Kayleigh McEnany said Trump shared the video for his "demonized" supporters and claimed the president somehow "did not hear" the white supremacist slogan.

During a Monday morning interview on “Fox & Friends,” White House press secretary Kayleigh McEnany defended Donald Trump’s decision to share a video depicting one of his supporters shouting “white power,” a well-known white supremacist slogan. The president retweeted the video from his Twitter account on Sunday and later deleted it amid widespread backlash online.

On Sunday, the White House said Trump saw “tremendous enthusiasm from his many supporters” in the video and claimed he “did not hear” the slogan despite it being yelled loudly within the video’s first 10 seconds.

McEnany repeated the claim on Monday and, despite Trump having deleted the tweet, said “his point in tweeting out that video was to stand with his supporters who are oftentimes demonised.”

The video, first tweeted from an anonymous account, showed a man driving a golf cart fitted with Trump paraphernalia and shouting the slogan during a verbal exchange with anti-Trump protesters. The Twitter user wrote that the altercation took place in The Villages, a community for seniors in Florida.

In his now-deleted retweet, Trump thanked the “great people of The Villages,” adding, “The Radical Left Do Nothing Democrats will Fall in the Fall.”

President Donald Trump shared a video from an anonymous Twitter user depicting one of his supporters shouting "white power."
HuffPost US
President Donald Trump shared a video from an anonymous Twitter user depicting one of his supporters shouting "white power."

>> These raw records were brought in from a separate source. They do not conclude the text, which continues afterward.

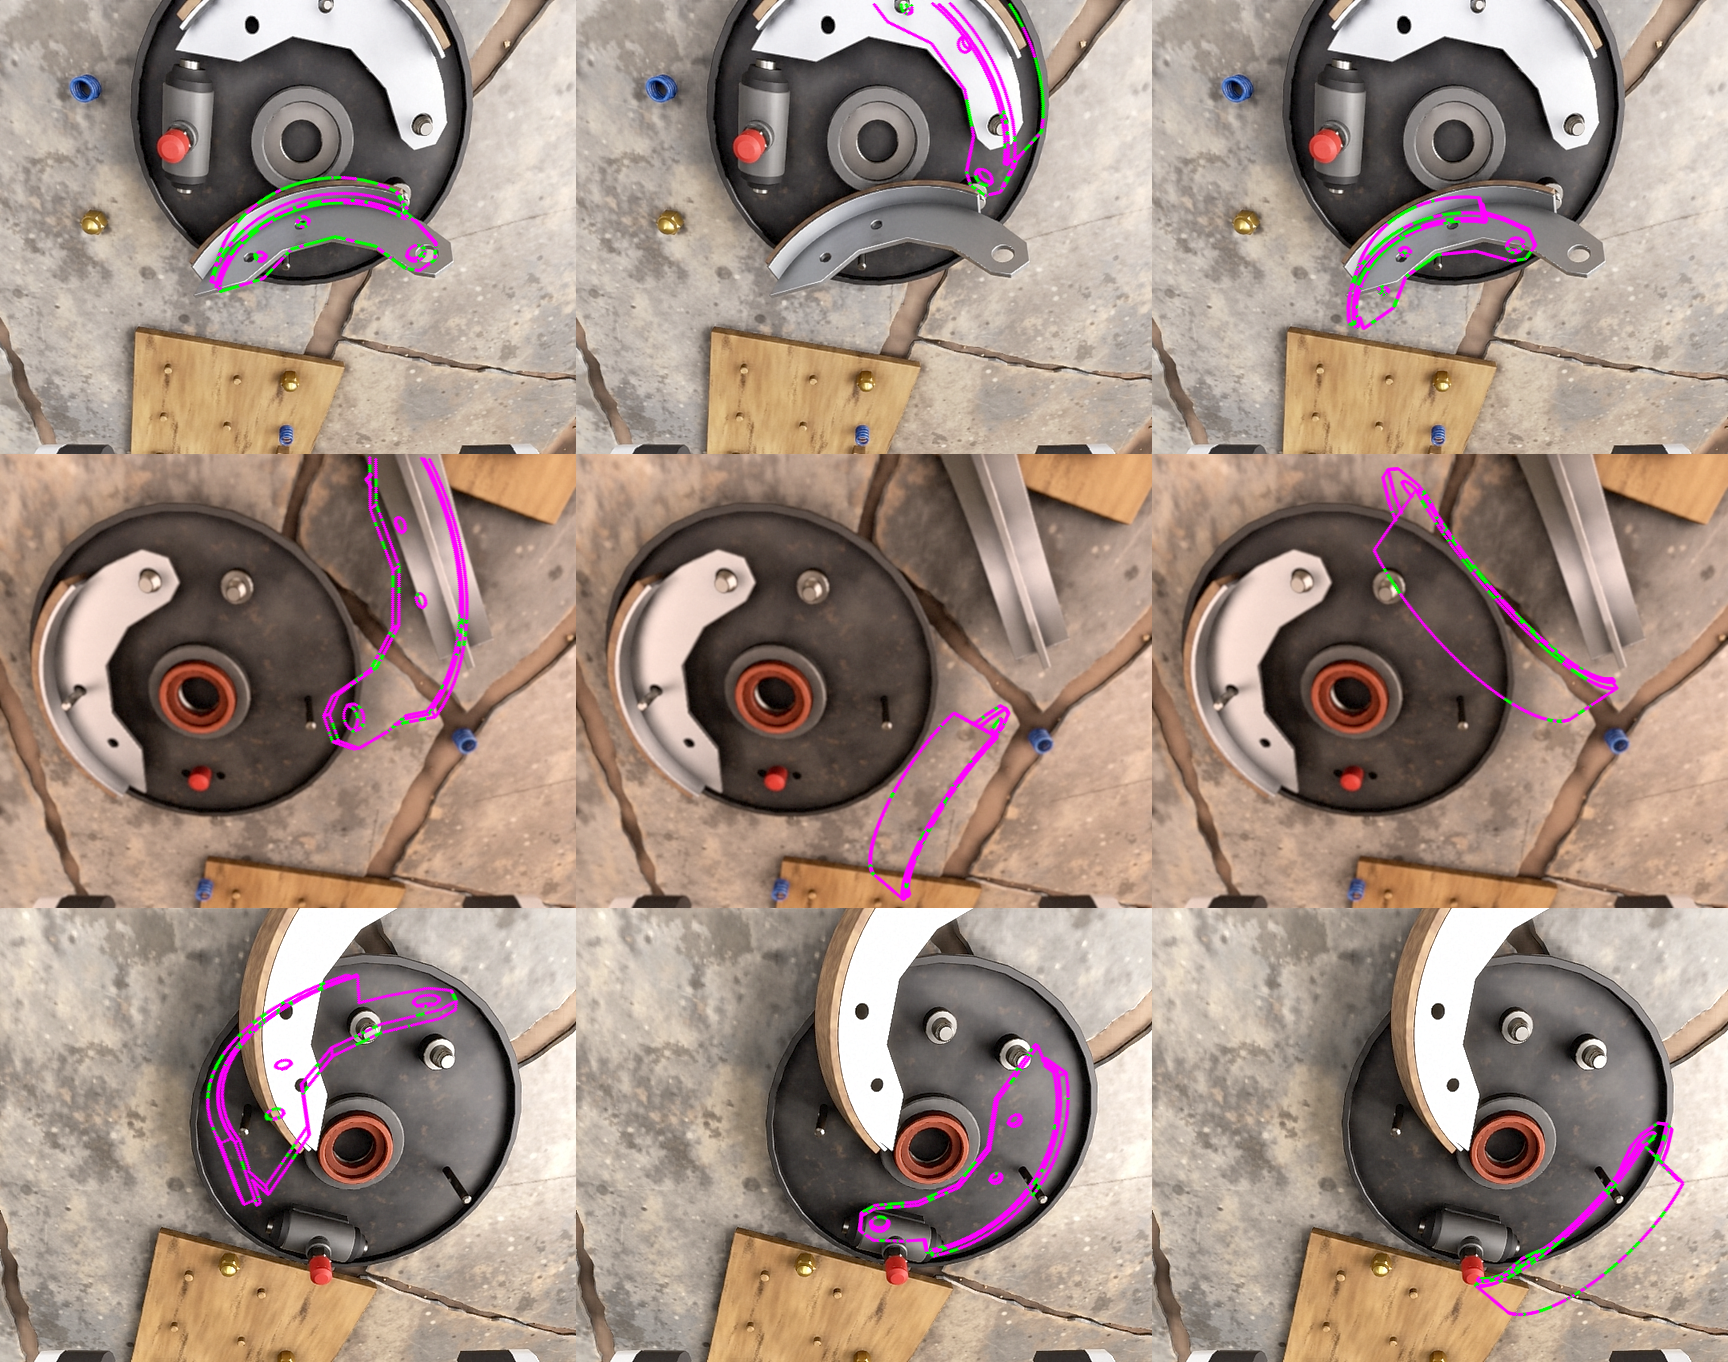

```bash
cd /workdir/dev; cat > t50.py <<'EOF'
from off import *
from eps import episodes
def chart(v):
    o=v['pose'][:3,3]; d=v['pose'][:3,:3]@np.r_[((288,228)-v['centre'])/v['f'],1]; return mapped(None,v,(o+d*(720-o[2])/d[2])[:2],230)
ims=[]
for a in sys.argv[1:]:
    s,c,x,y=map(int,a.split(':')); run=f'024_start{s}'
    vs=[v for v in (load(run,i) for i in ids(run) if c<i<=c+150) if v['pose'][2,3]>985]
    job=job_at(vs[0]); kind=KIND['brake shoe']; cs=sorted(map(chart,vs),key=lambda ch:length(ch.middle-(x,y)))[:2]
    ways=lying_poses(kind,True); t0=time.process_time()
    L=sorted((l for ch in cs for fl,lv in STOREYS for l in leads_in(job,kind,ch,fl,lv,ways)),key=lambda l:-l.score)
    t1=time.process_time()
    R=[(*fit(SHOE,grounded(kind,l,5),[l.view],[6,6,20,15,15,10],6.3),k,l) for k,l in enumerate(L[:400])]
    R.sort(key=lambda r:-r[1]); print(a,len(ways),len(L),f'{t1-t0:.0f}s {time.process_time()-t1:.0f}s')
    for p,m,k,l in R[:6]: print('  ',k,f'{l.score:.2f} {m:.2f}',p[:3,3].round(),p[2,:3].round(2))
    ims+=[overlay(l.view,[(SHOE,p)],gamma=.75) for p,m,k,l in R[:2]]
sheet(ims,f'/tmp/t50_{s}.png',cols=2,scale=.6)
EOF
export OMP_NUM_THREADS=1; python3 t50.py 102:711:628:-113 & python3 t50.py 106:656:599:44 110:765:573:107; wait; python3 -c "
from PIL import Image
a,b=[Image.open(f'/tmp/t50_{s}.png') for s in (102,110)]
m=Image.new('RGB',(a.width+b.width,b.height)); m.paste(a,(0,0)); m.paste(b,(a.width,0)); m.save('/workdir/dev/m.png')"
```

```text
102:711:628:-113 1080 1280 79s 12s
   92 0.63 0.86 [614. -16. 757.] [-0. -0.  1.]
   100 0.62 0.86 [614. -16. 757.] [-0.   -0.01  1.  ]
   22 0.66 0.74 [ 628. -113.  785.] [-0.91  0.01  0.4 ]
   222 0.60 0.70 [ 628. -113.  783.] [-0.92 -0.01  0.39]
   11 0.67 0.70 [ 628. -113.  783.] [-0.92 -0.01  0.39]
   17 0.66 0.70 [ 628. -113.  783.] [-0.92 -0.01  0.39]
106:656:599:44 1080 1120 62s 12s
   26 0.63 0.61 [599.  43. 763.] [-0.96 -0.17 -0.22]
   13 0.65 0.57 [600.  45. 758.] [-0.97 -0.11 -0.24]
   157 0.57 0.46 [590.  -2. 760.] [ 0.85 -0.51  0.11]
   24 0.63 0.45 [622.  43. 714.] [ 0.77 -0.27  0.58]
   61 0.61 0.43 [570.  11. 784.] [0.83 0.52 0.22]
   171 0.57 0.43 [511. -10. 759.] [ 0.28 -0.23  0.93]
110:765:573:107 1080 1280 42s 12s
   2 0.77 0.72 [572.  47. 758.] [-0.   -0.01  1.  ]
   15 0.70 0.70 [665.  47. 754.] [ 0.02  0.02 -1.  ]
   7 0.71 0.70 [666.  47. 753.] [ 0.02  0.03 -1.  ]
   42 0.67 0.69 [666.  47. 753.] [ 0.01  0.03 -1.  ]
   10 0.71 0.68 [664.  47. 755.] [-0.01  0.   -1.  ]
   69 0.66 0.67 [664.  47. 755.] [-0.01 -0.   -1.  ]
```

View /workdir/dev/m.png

Former Vice President Joe Biden, Trump’s presumptive opponent in the November election, was among many who noted the president’s use of the phrase “great people” in his Sunday tweet was similar to how he described white supremacists who held a deadly rally in Charlottesville, Virginia, in 2017.

Democrats weren’t the only ones who criticized Trump’s tweet on Sunday. South Carolina Sen. Tim Scott, the lone Black Republican in the Senate who is routinely tapped to sell the Trump administration’s policies to Black people, offered on Sunday what, for him, could be considered as forceful a condemnation as any.

“There is no question he should not have retweeted it and he should just take it down,” Scott told CNN in an interview.